BOSTON (03/27/2000) - The strangest aspect of the annoying process of buying, installing and beginning to use a new cable modem is that, after days of struggling to get the thing to work properly, it suddenly, for no apparent reason, began to function on its own the very morning the MediaOne repairman came by my home in north Cambridge, Massachusetts.
In the intervening six weeks, connection speeds have consistently been a blistering 1.2M bps (bits per second). But rather than touting the wonders of cable modem use, this is a cautionary tale. My husband and I raised security concerns at both the retail outlet where we bought the cable modem and with MediaOne, the broadband division of MediaOne Group Inc., and our worries were summarily dismissed.
DSL (digital subscriber line) hasn't come to our neighborhood yet, so the only immediately viable option we have for broadband is a cable modem. We intensely dislike that there is no cable competition, giving us no choice but to go with our cable TV operator. That's not necessarily a knock on them -- our cable TV is reliable, if a bit on the expensive side, but this being America and all we are accustomed to having options.
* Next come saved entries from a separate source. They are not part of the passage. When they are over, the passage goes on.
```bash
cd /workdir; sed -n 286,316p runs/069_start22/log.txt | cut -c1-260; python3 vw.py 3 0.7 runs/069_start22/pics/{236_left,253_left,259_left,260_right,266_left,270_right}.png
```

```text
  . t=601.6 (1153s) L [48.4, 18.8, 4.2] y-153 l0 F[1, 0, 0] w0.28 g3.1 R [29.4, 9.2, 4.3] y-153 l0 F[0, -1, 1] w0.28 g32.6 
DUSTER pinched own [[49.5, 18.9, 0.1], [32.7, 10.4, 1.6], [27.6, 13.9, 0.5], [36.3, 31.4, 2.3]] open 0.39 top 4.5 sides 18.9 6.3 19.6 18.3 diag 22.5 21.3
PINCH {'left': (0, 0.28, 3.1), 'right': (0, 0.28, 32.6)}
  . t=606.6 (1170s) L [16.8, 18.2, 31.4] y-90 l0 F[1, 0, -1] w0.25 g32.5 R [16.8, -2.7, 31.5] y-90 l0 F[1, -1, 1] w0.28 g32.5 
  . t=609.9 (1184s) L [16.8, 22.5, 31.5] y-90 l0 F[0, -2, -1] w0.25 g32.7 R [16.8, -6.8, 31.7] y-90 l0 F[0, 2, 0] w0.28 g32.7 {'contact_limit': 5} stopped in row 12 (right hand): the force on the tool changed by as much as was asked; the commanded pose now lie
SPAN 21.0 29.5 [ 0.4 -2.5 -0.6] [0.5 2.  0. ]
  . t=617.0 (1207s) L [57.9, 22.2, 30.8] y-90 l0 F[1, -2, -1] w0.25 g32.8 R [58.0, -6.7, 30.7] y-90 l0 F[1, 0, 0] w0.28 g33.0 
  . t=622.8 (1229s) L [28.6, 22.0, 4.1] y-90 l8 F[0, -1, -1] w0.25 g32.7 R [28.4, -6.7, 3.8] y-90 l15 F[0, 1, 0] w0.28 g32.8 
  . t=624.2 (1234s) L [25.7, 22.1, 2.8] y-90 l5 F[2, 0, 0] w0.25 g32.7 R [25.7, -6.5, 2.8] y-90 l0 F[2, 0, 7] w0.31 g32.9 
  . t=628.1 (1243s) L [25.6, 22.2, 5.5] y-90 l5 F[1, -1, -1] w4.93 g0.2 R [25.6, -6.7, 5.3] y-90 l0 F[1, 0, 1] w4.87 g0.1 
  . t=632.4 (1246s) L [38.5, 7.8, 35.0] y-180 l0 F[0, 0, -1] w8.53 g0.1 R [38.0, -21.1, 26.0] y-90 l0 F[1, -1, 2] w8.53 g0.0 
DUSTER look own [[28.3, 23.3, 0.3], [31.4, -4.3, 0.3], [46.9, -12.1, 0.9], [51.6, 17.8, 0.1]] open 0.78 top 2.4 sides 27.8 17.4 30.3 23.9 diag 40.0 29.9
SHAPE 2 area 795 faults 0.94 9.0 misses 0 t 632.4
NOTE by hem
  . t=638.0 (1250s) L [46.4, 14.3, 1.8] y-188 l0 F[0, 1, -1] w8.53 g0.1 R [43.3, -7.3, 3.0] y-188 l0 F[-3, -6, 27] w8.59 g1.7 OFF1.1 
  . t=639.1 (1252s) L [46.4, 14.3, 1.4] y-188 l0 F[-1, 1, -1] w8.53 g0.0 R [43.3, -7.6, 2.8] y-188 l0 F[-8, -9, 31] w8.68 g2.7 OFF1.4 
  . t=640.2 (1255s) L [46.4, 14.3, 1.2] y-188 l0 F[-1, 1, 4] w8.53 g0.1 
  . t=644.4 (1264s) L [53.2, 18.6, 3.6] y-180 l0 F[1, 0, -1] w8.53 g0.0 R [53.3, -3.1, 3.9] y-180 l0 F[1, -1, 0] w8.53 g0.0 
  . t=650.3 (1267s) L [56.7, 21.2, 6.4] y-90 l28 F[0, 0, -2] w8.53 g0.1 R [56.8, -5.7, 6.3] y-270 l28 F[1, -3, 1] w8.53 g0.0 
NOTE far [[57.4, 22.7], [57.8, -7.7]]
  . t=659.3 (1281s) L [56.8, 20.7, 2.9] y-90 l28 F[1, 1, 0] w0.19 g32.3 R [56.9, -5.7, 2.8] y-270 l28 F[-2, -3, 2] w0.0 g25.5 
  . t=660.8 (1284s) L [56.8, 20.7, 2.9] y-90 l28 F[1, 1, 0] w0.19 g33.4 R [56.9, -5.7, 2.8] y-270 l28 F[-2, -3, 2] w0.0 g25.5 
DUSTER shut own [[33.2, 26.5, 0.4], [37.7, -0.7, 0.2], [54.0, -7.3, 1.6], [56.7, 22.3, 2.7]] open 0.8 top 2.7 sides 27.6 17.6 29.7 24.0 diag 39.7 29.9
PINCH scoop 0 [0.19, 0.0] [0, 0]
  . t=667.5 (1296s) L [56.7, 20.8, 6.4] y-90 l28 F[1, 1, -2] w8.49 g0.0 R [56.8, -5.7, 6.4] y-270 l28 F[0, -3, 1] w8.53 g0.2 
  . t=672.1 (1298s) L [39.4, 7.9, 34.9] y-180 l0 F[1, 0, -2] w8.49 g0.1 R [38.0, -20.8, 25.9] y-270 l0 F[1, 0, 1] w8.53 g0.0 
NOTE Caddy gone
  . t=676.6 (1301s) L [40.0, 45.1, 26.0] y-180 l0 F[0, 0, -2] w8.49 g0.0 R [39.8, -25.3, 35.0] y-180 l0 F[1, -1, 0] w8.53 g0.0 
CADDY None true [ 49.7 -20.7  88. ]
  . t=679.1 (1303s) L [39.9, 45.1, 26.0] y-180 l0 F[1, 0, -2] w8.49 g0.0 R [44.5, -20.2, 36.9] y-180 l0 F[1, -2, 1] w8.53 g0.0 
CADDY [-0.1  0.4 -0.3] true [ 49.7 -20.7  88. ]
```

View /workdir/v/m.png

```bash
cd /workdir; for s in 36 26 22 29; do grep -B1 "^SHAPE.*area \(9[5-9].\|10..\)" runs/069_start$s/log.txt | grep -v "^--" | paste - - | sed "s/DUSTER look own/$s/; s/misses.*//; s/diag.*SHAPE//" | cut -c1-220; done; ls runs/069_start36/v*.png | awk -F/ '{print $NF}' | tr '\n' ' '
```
Numerous articles have been published in both the trade and mainstream press about how easy it is to break into a home computer that has always-on Internet access via cable lines. Some reporters have even watched hackers quickly break into systems. I once had a reader send me e-mail detailing how he happened to discover the ease with which he could access his neighbor's computer on their shared cable-modem network. The issue to us was -- and is -- serious, so we broached the topic with both the cable provider and the retail outlet where we purchased the cable modem.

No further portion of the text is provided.